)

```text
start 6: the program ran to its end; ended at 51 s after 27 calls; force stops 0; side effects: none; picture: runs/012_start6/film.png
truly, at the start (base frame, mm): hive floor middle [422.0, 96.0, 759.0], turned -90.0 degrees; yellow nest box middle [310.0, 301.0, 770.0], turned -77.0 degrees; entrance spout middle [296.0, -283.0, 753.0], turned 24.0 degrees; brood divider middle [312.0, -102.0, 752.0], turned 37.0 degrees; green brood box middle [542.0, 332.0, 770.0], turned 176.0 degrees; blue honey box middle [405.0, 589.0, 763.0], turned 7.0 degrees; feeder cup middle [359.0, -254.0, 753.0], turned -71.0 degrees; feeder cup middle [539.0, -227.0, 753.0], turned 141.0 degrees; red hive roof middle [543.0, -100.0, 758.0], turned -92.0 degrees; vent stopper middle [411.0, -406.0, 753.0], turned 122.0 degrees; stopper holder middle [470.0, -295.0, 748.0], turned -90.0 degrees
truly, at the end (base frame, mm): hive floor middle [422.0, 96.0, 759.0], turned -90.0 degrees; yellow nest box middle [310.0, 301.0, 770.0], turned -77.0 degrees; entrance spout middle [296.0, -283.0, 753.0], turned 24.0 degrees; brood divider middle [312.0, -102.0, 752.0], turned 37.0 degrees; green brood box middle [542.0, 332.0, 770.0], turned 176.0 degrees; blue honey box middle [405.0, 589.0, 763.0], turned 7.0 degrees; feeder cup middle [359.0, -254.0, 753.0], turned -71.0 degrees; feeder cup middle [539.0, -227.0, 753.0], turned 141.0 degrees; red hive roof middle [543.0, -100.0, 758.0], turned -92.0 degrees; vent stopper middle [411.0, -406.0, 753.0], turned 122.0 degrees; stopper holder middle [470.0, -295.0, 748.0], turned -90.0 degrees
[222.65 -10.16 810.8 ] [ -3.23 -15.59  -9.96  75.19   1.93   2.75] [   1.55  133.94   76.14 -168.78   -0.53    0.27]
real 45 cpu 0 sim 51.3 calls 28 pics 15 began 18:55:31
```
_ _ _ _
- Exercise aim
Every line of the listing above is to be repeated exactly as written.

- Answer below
)

```text
start 6: the program ran to its end; ended at 51 s after 27 calls; force stops 0; side effects: none; picture: runs/012_start6/film.png
truly, at the start (base frame, mm): hive floor middle [422.0, 96.0, 759.0], turned -90.0 degrees; yellow nest box middle [310.0, 301.0, 770.0], turned -77.0 degrees; entrance spout middle [296.0, -283.0, 753.0], turned 24.0 degrees; brood divider middle [312.0, -102.0, 752.0], turned 37.0 degrees; green brood box middle [542.0, 332.0, 770.0], turned 176.0 degrees; blue honey box middle [405.0, 589.0, 763.0], turned 7.0 degrees; feeder cup middle [359.0, -254.0, 753.0], turned -71.0 degrees; feeder cup middle [539.0, -227.0, 753.0], turned 141.0 degrees; red hive roof middle [543.0, -100.0, 758.0], turned -92.0 degrees; vent stopper middle [411.0, -406.0, 753.0], turned 122.0 degrees; stopper holder middle [470.0, -295.0, 748.0], turned -90.0 degrees
truly, at the end (base frame, mm): hive floor middle [422.0, 96.0, 759.0], turned -90.0 degrees; yellow nest box middle [310.0, 301.0, 770.0], turned -77.0 degrees; entrance spout middle [296.0, -283.0, 753.0], turned 24.0 degrees; brood divider middle [312.0, -102.0, 752.0], turned 37.0 degrees; green brood box middle [542.0, 332.0, 770.0], turned 176.0 degrees; blue honey box middle [405.0, 589.0, 763.0], turned 7.0 degrees; feeder cup middle [359.0, -254.0, 753.0], turned -71.0 degrees; feeder cup middle [539.0, -227.0, 753.0], turned 141.0 degrees; red hive roof middle [543.0, -100.0, 758.0], turned -92.0 degrees; vent stopper middle [411.0, -406.0, 753.0], turned 122.0 degrees; stopper holder middle [470.0, -295.0, 748.0], turned -90.0 degrees
[222.65 -10.16 810.8 ] [ -3.23 -15.59  -9.96  75.19   1.93   2.75] [   1.55  133.94   76.14 -168.78   -0.53    0.27]
real 45 cpu 0 sim 51.3 calls 28 pics 15 began 18:55:31
```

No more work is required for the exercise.